Прошение, согласитесь, предерзкое и при других обстоятельствах имело бы весьма печальные последствия для научной карьеры профессора Федорова. Но датировано оно было 7 января 1905 года, то есть было подано за два дня до «кровавого воскресенья» и имело для Федорова неожиданное последствие. С началом революции 1905 года ряд высших учебных заведений добились права самостоятельно выбирать себе ректоров. В их числе был Горный институт. Его ученый совет избрал ректором Федорова, и с осени 1905 года он с семьей переезжает в Петербург.

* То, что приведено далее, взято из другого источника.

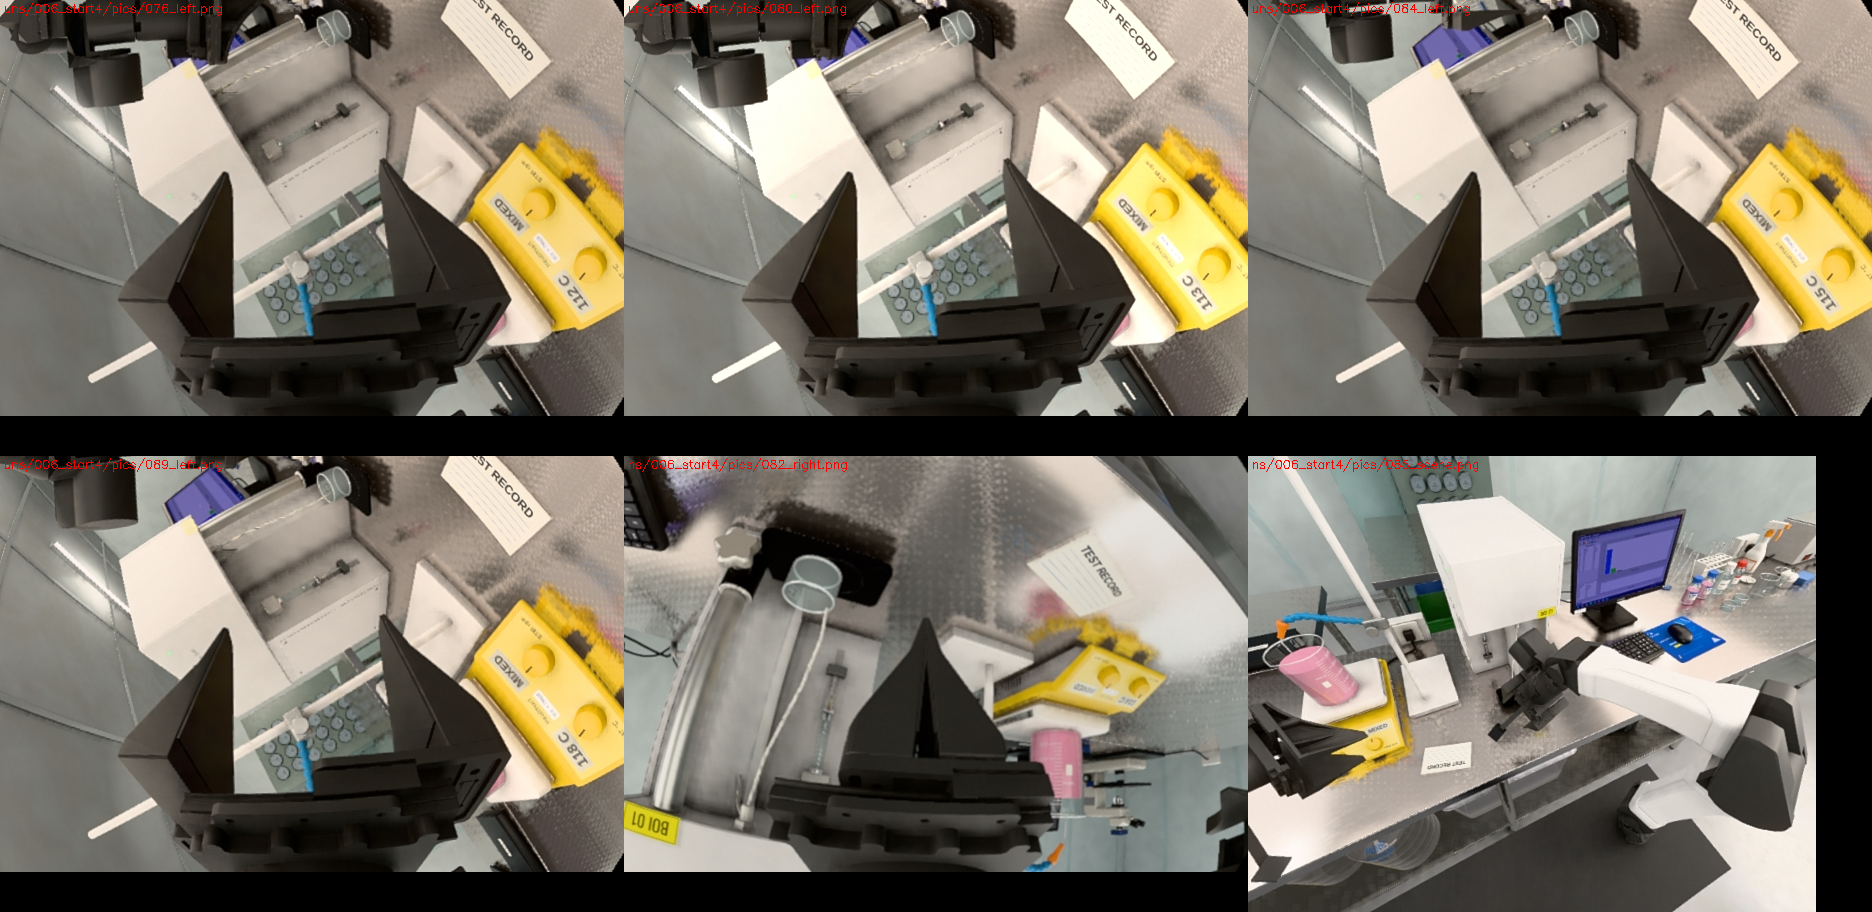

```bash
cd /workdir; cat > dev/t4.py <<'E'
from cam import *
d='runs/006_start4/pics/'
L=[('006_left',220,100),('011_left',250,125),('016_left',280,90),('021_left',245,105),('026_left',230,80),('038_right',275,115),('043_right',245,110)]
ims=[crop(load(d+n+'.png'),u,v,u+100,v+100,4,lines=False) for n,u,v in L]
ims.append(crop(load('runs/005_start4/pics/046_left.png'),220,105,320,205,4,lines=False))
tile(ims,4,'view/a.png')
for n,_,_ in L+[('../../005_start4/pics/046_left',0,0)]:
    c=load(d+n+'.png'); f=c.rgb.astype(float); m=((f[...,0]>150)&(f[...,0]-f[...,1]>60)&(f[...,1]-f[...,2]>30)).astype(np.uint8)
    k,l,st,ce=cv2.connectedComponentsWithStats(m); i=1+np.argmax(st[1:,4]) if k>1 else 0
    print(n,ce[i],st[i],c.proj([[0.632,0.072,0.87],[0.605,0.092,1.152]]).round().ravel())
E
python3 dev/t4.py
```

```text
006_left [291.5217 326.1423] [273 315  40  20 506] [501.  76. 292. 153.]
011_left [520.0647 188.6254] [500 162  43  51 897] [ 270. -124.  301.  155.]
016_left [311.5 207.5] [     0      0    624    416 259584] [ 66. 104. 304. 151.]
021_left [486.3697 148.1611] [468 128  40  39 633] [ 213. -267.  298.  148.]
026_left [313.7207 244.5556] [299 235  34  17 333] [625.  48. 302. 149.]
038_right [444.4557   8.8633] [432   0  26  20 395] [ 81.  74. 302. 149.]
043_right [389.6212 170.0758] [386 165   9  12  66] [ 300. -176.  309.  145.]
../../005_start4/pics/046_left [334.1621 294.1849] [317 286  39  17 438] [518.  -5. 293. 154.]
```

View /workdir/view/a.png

На следующих выборах ректора Горного института в 1910 году его снова избирают, причем единогласно, но на это раз министр просвещения отказывается утвердить его в этой должности. Федоров остался в альма-матер профессором и заведующим кафедрой кристаллографии и петрографии. Академиком его избрали уже в советское время, в 1919 году. Весной того же года он умер от испанки. В 1946 году членом-корреспондентом АН СССР стал и его сын, климатолог Евграф Евграфович Федоров.